Tolerance, dependence, and withdrawal

– Withdrawal is variable, but increased appetite and inability to concentrate may persist for months. Intense psychological craving to smoke persists for months to years after quitting smoking.

Treatment

– Nicotine replacement therapy: a variety of strategies are available for administering nicotine in place of smoking, including oral (gum or lozenge), transdermal (patches), and intranasal (spray).

– Varenicline, a partial agonist at the α2β4 subtype of nicotinic acetylcholine receptors, stimulates the receptor to relieve cravings and withdrawal while simultaneously blocking nicotine binding, thus reducing the rewarding effect of smoking.

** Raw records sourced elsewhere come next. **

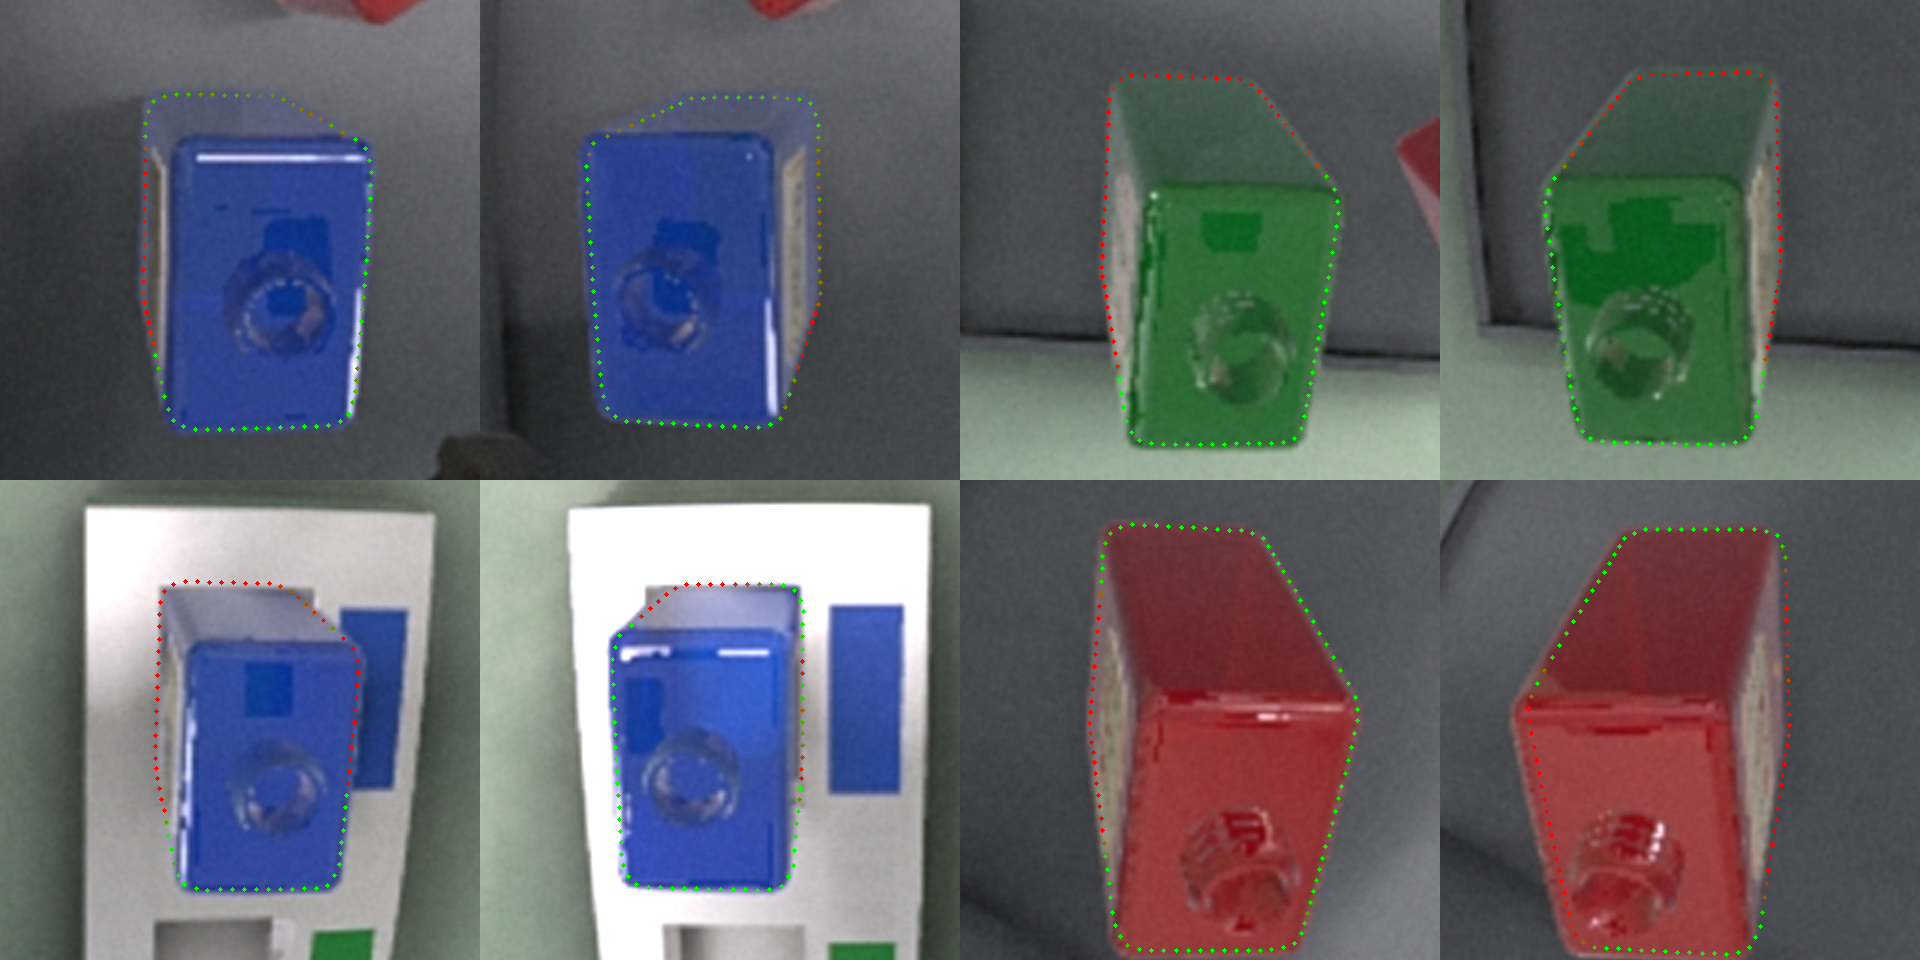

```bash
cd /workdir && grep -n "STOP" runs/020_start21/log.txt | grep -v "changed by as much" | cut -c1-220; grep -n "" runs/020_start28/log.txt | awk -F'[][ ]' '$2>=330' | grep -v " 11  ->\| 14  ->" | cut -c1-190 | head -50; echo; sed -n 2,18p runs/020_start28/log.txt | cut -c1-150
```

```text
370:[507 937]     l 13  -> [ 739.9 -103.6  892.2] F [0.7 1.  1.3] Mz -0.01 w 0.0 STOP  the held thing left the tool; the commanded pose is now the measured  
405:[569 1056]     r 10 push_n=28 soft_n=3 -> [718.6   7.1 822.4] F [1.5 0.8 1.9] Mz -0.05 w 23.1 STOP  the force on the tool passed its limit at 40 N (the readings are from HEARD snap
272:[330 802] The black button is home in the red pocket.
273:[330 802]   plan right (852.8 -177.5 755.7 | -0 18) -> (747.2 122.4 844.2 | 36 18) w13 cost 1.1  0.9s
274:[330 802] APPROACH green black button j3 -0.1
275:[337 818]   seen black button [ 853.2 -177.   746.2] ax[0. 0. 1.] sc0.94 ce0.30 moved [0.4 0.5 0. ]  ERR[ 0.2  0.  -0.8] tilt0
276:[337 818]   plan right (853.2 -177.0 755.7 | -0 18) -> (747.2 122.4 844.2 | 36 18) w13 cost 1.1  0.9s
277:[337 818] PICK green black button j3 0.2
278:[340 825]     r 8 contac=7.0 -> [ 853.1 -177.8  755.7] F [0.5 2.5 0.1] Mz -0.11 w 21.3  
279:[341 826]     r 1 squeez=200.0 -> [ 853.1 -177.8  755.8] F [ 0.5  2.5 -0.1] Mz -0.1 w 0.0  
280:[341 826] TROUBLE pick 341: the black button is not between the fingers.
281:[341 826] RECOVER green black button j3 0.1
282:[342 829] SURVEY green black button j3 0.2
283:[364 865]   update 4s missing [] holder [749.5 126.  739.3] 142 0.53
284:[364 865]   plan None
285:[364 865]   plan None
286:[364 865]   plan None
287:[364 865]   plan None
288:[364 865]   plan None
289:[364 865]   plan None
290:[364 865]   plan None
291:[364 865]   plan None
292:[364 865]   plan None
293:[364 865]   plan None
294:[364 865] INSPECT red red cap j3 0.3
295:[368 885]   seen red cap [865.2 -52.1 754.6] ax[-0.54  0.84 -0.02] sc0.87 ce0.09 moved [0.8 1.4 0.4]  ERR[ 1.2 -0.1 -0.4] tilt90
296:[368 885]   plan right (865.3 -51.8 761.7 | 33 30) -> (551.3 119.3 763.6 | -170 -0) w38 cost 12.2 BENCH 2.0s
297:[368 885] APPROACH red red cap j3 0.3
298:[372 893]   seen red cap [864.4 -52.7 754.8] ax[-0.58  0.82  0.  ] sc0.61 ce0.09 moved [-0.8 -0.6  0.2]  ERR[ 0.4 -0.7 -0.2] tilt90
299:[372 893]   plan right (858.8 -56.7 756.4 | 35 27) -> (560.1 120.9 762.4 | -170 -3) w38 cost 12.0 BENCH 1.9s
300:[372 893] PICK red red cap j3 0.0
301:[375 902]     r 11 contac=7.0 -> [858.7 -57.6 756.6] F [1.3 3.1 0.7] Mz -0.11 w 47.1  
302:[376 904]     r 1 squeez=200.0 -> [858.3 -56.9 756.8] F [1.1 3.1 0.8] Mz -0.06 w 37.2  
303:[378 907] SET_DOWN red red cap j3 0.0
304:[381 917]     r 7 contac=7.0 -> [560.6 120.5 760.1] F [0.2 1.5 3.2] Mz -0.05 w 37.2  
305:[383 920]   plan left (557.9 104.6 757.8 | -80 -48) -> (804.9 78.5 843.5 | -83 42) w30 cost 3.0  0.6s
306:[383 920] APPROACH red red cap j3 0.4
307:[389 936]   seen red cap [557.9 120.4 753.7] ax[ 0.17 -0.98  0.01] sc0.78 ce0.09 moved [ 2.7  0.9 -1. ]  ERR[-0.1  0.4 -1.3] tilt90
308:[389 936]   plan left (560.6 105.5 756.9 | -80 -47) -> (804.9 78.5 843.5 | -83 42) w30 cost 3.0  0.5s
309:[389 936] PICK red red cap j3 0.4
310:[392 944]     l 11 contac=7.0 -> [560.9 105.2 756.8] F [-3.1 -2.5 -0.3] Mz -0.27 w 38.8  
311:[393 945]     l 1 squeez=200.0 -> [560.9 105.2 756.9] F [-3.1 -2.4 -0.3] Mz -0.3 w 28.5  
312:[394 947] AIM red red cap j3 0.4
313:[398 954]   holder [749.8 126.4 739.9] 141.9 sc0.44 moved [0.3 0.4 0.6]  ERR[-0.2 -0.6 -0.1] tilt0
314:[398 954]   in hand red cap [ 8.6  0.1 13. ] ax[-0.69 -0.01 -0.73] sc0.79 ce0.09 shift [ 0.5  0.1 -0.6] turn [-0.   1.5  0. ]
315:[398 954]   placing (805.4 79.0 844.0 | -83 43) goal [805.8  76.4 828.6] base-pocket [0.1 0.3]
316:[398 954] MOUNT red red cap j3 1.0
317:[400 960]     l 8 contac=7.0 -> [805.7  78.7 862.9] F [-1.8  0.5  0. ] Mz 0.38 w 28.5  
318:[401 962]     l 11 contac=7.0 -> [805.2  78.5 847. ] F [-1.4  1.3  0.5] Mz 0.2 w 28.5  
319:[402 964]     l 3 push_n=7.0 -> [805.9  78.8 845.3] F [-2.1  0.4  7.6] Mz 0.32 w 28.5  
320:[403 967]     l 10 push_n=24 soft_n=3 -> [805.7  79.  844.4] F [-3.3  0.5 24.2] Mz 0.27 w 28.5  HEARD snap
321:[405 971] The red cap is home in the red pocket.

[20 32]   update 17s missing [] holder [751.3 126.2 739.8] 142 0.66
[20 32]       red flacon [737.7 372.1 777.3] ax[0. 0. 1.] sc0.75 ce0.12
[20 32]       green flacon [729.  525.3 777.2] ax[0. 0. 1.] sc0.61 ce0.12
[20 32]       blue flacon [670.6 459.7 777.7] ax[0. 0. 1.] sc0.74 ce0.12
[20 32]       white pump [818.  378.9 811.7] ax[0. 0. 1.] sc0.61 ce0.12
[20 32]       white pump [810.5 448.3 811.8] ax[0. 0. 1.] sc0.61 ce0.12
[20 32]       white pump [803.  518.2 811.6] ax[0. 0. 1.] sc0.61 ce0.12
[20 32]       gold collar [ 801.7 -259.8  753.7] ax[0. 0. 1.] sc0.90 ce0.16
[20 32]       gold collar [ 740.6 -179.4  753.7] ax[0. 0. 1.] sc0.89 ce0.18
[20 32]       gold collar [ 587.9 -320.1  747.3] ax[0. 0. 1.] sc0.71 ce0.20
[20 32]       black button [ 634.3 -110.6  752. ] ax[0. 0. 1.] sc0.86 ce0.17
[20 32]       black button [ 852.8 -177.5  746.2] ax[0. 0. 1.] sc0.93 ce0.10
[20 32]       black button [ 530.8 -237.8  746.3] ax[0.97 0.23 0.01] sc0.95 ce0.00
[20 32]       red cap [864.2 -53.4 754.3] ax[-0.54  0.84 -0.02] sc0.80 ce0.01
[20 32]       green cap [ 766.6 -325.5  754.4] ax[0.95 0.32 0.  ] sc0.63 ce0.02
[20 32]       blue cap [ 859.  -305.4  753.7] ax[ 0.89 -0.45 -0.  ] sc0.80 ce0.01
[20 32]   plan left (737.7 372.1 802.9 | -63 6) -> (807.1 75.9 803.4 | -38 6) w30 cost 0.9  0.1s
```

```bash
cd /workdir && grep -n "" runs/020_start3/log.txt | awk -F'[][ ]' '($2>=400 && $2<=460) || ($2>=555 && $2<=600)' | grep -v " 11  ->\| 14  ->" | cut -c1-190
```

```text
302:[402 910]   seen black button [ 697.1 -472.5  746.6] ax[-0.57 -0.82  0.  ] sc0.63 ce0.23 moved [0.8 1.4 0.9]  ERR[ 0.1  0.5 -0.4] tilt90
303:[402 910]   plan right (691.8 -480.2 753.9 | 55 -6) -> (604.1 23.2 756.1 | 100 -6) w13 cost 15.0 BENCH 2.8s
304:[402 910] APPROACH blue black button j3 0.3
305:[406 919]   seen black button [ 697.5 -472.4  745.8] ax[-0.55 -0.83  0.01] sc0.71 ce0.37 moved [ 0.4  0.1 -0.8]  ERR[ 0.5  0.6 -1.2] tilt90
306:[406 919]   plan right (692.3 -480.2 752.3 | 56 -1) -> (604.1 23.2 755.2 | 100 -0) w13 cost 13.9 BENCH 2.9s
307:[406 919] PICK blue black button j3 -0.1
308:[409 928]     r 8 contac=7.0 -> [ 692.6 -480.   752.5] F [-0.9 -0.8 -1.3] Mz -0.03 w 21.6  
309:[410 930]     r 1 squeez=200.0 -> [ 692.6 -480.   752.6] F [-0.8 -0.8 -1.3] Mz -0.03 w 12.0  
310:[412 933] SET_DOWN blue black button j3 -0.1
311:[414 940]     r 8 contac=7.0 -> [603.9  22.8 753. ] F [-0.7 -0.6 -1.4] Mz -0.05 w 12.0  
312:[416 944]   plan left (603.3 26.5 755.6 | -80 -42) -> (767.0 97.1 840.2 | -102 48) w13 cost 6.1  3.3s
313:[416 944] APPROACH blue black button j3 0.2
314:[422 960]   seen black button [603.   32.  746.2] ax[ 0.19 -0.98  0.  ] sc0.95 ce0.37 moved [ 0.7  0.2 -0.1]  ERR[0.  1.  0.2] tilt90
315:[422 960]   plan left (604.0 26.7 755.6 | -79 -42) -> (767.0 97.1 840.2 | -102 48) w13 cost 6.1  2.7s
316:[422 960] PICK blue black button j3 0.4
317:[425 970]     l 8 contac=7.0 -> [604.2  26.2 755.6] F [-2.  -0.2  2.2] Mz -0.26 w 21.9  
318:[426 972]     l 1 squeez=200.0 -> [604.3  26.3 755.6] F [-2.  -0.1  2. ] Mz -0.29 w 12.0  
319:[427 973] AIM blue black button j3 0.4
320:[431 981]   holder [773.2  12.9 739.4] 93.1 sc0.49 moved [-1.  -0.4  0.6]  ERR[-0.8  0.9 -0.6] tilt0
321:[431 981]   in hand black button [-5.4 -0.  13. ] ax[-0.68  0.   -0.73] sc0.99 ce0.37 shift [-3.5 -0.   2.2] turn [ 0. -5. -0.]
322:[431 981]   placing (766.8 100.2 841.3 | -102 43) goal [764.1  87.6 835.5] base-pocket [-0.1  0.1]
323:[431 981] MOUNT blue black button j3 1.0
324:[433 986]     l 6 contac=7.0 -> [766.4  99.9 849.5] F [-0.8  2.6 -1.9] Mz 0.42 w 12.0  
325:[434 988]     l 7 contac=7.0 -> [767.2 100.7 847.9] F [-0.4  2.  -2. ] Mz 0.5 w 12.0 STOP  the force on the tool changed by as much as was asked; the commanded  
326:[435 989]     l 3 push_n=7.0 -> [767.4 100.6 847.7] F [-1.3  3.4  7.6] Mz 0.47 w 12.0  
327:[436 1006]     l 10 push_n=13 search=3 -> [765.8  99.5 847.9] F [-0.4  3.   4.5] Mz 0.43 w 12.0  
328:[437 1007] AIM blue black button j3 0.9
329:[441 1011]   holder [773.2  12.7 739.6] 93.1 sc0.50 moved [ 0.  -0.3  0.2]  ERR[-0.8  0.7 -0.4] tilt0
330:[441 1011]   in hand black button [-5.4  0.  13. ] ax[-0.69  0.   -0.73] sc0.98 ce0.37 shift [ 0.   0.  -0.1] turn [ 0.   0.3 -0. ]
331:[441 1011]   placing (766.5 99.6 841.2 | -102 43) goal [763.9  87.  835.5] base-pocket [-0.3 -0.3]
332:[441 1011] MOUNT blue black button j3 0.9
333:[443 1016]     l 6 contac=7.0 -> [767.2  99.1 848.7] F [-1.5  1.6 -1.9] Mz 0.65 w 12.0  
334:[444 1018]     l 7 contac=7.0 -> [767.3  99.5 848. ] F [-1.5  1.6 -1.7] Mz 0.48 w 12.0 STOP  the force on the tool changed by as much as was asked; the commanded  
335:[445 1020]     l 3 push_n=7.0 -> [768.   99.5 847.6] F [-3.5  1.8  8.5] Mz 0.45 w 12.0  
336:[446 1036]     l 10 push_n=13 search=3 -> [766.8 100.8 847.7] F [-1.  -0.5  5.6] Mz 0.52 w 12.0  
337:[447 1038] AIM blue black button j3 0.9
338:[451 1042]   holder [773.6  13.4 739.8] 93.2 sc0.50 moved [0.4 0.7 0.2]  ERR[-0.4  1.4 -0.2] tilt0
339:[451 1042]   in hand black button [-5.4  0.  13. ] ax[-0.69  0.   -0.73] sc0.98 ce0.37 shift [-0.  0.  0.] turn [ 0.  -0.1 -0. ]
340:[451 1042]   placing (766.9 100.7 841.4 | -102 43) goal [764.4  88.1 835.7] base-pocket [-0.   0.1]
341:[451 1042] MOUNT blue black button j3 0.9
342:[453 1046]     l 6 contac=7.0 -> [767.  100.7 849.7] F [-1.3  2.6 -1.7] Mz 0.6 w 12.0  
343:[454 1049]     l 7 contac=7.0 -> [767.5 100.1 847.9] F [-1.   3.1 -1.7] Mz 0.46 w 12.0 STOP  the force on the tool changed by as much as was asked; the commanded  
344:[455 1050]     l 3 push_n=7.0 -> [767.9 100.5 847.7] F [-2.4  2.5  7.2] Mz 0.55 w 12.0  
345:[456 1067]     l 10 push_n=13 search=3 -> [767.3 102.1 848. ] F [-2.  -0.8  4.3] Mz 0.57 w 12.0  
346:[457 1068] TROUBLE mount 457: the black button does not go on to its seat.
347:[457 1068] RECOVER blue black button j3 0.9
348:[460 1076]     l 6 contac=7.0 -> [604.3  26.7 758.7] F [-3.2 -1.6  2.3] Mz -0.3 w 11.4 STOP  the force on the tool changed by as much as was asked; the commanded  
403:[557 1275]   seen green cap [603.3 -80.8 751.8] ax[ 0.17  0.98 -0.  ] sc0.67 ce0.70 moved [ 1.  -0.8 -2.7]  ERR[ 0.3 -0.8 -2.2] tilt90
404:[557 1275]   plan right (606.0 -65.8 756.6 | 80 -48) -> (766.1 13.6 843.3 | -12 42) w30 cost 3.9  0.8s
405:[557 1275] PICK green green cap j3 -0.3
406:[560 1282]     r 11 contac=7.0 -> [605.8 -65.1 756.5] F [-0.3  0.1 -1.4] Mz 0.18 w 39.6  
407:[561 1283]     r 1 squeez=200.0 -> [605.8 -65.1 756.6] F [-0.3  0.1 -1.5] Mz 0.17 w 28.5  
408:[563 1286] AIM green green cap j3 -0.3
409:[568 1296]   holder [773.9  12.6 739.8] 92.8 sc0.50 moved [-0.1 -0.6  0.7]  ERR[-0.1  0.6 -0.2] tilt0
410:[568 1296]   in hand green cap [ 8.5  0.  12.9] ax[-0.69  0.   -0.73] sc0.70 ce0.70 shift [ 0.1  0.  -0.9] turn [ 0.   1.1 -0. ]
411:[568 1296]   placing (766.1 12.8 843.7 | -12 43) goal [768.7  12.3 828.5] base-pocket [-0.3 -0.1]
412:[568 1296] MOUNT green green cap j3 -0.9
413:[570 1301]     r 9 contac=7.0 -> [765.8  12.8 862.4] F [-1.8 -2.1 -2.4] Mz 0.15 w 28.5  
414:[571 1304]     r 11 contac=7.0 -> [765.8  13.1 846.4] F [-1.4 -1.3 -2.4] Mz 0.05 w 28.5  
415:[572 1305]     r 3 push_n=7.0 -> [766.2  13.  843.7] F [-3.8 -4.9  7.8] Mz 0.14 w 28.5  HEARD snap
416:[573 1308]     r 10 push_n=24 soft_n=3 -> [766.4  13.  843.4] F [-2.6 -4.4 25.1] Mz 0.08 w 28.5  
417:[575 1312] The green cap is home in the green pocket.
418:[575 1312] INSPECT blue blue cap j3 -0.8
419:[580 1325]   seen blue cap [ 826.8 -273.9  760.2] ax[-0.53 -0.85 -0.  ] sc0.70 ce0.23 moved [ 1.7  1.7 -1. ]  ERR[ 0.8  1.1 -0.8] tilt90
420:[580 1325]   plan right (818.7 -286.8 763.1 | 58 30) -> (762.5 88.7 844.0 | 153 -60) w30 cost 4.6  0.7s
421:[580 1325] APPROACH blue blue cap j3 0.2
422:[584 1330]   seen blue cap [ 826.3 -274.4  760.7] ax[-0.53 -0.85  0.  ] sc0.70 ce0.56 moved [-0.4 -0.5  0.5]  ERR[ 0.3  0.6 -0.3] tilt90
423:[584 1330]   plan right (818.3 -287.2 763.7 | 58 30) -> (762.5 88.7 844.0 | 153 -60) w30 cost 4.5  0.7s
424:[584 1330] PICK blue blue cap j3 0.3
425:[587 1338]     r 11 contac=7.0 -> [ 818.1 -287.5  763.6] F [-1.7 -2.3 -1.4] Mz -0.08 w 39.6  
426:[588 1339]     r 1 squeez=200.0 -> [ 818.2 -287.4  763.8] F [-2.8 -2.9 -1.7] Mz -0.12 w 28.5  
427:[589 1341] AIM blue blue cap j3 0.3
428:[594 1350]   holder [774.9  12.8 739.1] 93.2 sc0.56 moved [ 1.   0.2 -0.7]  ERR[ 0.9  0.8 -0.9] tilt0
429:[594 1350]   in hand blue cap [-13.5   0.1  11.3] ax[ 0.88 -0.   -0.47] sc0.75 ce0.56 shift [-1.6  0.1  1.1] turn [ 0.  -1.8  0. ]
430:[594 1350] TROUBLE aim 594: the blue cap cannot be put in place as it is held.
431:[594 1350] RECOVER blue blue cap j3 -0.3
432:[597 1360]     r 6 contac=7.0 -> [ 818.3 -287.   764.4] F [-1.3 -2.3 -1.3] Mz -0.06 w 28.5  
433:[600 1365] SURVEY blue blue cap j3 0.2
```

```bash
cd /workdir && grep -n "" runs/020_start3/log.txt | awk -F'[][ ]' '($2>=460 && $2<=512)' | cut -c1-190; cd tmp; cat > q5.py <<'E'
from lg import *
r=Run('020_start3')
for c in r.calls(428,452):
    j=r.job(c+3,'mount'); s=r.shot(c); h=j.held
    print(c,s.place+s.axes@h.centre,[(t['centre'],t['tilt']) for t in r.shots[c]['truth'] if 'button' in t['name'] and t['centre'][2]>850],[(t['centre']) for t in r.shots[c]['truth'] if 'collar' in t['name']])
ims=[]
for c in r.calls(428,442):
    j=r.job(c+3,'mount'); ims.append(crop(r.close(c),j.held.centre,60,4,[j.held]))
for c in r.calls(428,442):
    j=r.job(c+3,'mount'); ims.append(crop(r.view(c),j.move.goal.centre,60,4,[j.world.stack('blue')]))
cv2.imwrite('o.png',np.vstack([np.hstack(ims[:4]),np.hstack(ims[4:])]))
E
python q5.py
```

– Bupropion, an antidepressant drug that inhibits dopamine and norepinephrine reuptake, has some efficacy in nicotine addiction. A sustained-release formulation of bupropion is available for treatment of tobacco dependence.

15.10 Inhalants

Nitrous Oxide, Gasoline, Volatile Solvents, and Aerosols

See page 77 for a further discussion of nitrous oxide.

Intoxication

– Acute toxicity may lead to respiratory arrest and cardiac arrhythmias.

– Direct administration of aerosol propellants has resulted in laryngospasm, airway freezing, and suffocation due to an occluded airway.

– Chronic toxicity varies depending on the solvent but is characterized by irreversible tissue damage. This irreversible tissue damage means that solvent abusers are the most difficult group to rehabilitate.